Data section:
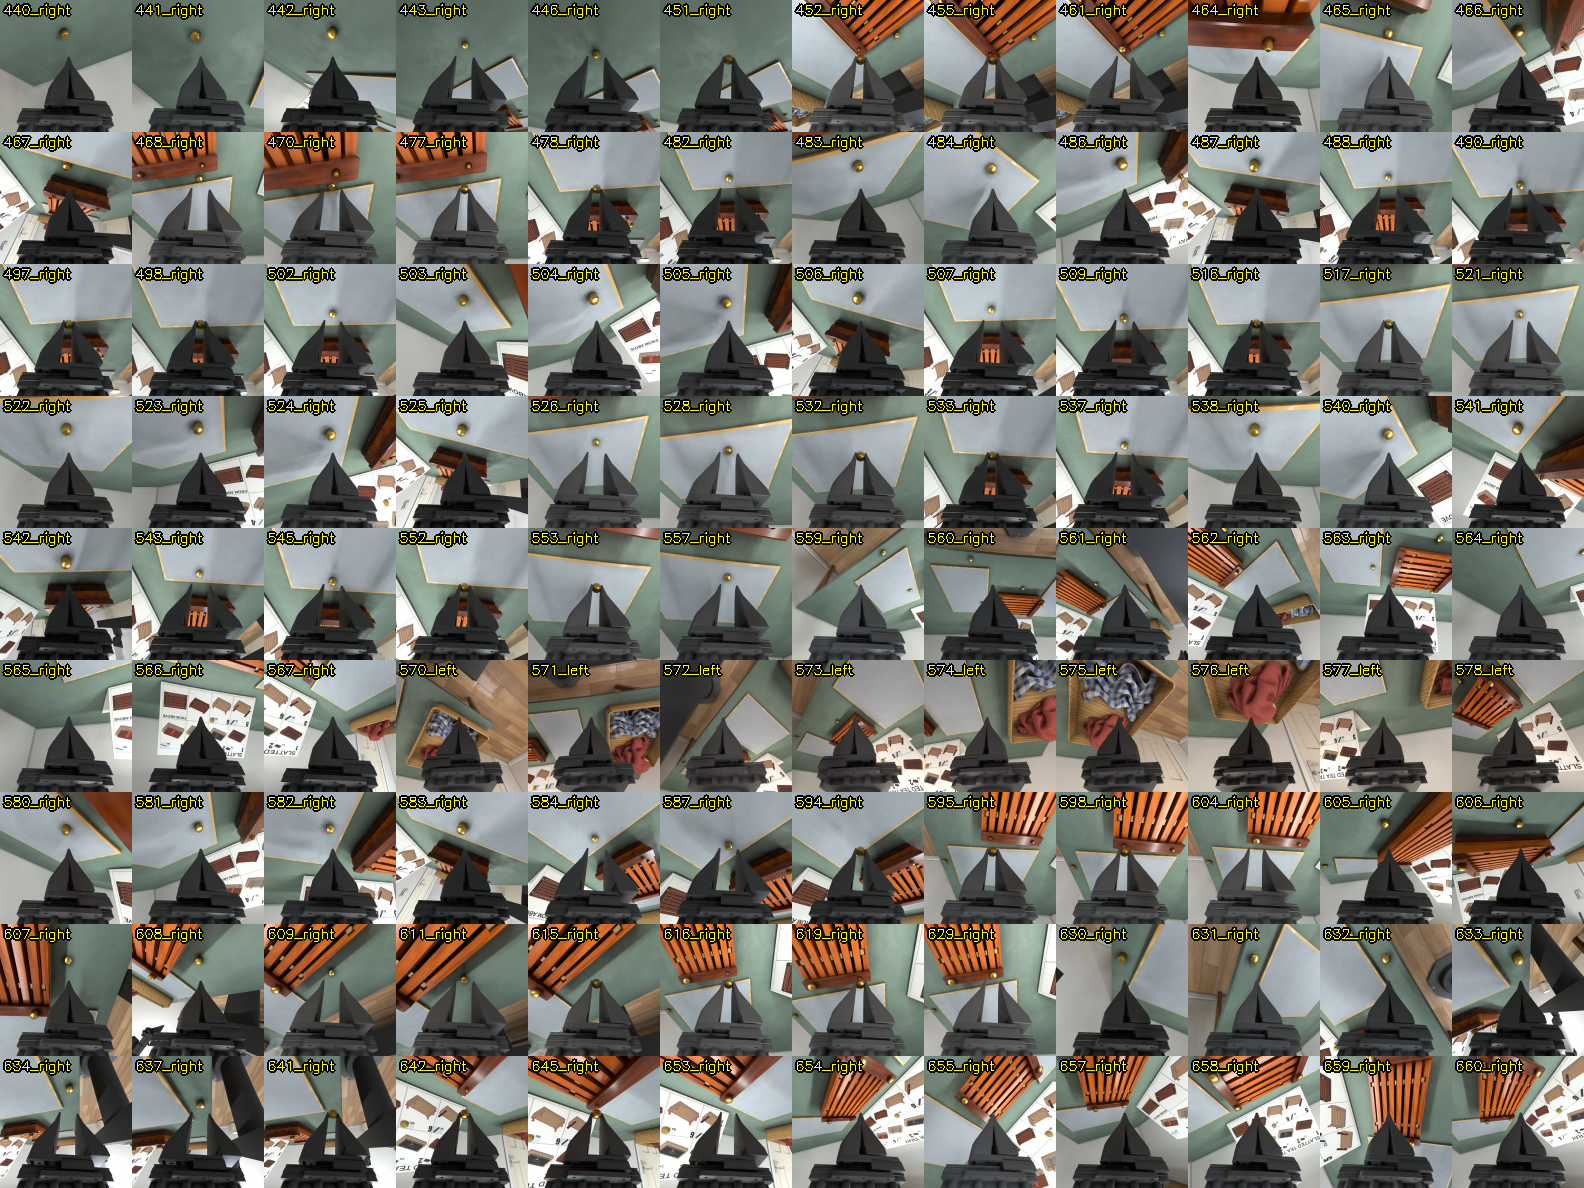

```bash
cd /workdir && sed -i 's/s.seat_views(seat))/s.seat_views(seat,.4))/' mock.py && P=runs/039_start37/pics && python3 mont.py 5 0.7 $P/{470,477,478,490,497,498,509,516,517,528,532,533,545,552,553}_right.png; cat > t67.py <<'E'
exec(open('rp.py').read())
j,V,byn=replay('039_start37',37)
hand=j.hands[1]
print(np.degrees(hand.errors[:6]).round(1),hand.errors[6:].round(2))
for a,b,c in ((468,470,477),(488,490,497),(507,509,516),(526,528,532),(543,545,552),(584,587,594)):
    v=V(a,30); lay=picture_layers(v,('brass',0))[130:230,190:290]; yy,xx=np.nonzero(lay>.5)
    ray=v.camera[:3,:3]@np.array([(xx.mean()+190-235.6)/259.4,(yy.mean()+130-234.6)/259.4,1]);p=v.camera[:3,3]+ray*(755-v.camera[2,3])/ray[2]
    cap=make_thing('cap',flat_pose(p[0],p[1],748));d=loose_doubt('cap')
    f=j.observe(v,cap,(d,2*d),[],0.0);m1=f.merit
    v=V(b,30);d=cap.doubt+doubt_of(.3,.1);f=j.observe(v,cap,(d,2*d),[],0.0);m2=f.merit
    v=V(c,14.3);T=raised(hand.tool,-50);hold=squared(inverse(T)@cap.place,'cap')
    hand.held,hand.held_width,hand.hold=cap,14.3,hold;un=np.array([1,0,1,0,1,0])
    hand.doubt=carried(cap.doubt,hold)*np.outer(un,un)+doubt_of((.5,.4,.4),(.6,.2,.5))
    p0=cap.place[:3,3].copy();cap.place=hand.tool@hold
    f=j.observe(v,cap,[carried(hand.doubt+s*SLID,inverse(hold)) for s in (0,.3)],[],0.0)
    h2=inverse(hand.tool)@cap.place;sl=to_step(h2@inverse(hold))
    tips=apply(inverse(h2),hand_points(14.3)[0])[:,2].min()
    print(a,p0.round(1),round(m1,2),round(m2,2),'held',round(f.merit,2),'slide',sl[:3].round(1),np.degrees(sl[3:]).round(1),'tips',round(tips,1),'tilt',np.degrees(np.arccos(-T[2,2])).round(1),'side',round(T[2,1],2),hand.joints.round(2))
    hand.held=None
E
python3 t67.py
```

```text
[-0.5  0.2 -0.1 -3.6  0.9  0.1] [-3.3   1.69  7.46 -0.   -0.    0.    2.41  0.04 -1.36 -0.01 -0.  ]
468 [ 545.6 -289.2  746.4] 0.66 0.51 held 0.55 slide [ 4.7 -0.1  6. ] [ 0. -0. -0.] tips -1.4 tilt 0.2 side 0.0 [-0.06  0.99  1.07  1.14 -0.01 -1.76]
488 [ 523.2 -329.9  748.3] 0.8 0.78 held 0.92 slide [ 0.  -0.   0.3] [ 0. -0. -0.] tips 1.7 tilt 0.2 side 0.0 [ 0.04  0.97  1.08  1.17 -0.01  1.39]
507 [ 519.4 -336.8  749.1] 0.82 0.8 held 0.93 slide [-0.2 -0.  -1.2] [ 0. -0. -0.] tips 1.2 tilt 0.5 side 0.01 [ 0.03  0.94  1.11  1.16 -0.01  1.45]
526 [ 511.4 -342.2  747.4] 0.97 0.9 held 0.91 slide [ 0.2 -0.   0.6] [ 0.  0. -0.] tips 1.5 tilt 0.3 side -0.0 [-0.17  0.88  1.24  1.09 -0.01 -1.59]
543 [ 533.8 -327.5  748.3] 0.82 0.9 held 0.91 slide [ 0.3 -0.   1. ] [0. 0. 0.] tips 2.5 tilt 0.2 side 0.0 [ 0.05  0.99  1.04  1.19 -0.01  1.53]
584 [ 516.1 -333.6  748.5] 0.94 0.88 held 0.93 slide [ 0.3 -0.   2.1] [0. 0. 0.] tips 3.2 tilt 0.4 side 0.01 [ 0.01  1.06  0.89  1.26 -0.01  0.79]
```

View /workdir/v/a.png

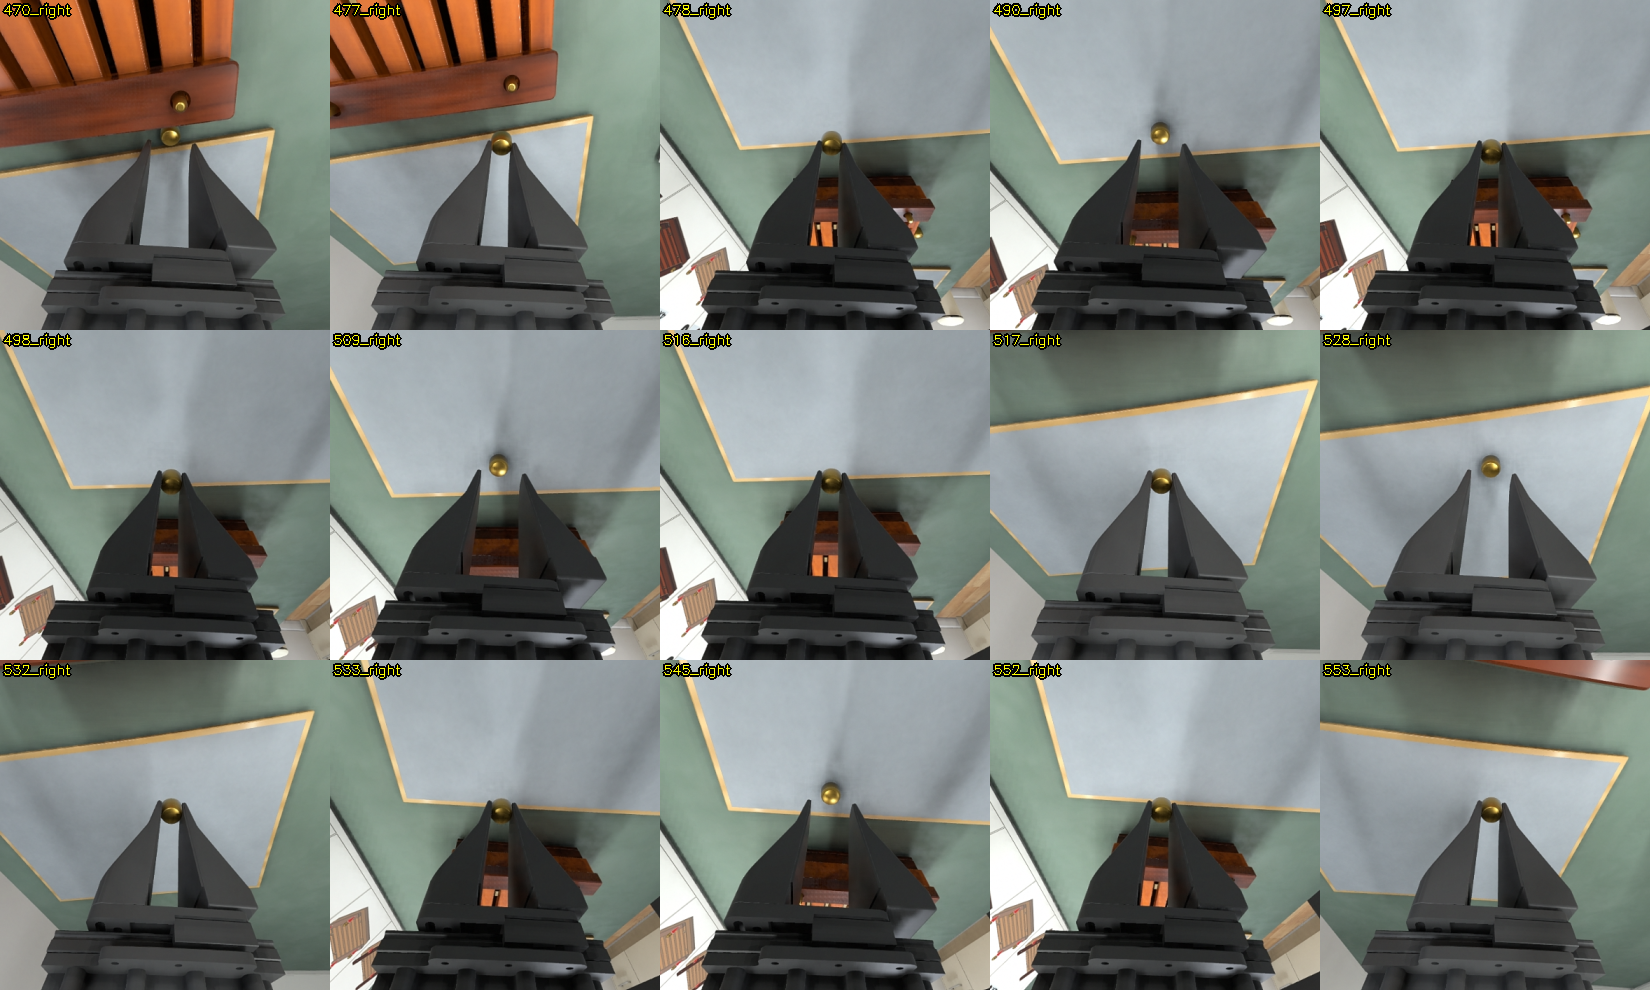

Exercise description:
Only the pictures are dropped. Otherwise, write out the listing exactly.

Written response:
```bash
cd /workdir && sed -i 's/s.seat_views(seat))/s.seat_views(seat,.4))/' mock.py && P=runs/039_start37/pics && python3 mont.py 5 0.7 $P/{470,477,478,490,497,498,509,516,517,528,532,533,545,552,553}_right.png; cat > t67.py <<'E'
exec(open('rp.py').read())
j,V,byn=replay('039_start37',37)
hand=j.hands[1]
print(np.degrees(hand.errors[:6]).round(1),hand.errors[6:].round(2))
for a,b,c in ((468,470,477),(488,490,497),(507,509,516),(526,528,532),(543,545,552),(584,587,594)):
    v=V(a,30); lay=picture_layers(v,('brass',0))[130:230,190:290]; yy,xx=np.nonzero(lay>.5)
    ray=v.camera[:3,:3]@np.array([(xx.mean()+190-235.6)/259.4,(yy.mean()+130-234.6)/259.4,1]);p=v.camera[:3,3]+ray*(755-v.camera[2,3])/ray[2]
    cap=make_thing('cap',flat_pose(p[0],p[1],748));d=loose_doubt('cap')
    f=j.observe(v,cap,(d,2*d),[],0.0);m1=f.merit
    v=V(b,30);d=cap.doubt+doubt_of(.3,.1);f=j.observe(v,cap,(d,2*d),[],0.0);m2=f.merit
    v=V(c,14.3);T=raised(hand.tool,-50);hold=squared(inverse(T)@cap.place,'cap')
    hand.held,hand.held_width,hand.hold=cap,14.3,hold;un=np.array([1,0,1,0,1,0])
    hand.doubt=carried(cap.doubt,hold)*np.outer(un,un)+doubt_of((.5,.4,.4),(.6,.2,.5))
    p0=cap.place[:3,3].copy();cap.place=hand.tool@hold
    f=j.observe(v,cap,[carried(hand.doubt+s*SLID,inverse(hold)) for s in (0,.3)],[],0.0)
    h2=inverse(hand.tool)@cap.place;sl=to_step(h2@inverse(hold))
    tips=apply(inverse(h2),hand_points(14.3)[0])[:,2].min()
    print(a,p0.round(1),round(m1,2),round(m2,2),'held',round(f.merit,2),'slide',sl[:3].round(1),np.degrees(sl[3:]).round(1),'tips',round(tips,1),'tilt',np.degrees(np.arccos(-T[2,2])).round(1),'side',round(T[2,1],2),hand.joints.round(2))
    hand.held=None
E
python3 t67.py
```

```text
[-0.5  0.2 -0.1 -3.6  0.9  0.1] [-3.3   1.69  7.46 -0.   -0.    0.    2.41  0.04 -1.36 -0.01 -0.  ]
468 [ 545.6 -289.2  746.4] 0.66 0.51 held 0.55 slide [ 4.7 -0.1  6. ] [ 0. -0. -0.] tips -1.4 tilt 0.2 side 0.0 [-0.06  0.99  1.07  1.14 -0.01 -1.76]
488 [ 523.2 -329.9  748.3] 0.8 0.78 held 0.92 slide [ 0.  -0.   0.3] [ 0. -0. -0.] tips 1.7 tilt 0.2 side 0.0 [ 0.04  0.97  1.08  1.17 -0.01  1.39]
507 [ 519.4 -336.8  749.1] 0.82 0.8 held 0.93 slide [-0.2 -0.  -1.2] [ 0. -0. -0.] tips 1.2 tilt 0.5 side 0.01 [ 0.03  0.94  1.11  1.16 -0.01  1.45]
526 [ 511.4 -342.2  747.4] 0.97 0.9 held 0.91 slide [ 0.2 -0.   0.6] [ 0.  0. -0.] tips 1.5 tilt 0.3 side -0.0 [-0.17  0.88  1.24  1.09 -0.01 -1.59]
543 [ 533.8 -327.5  748.3] 0.82 0.9 held 0.91 slide [ 0.3 -0.   1. ] [0. 0. 0.] tips 2.5 tilt 0.2 side 0.0 [ 0.05  0.99  1.04  1.19 -0.01  1.53]
584 [ 516.1 -333.6  748.5] 0.94 0.88 held 0.93 slide [ 0.3 -0.   2.1] [0. 0. 0.] tips 3.2 tilt 0.4 side 0.01 [ 0.01  1.06  0.89  1.26 -0.01  0.79]
```

View /workdir/v/a.png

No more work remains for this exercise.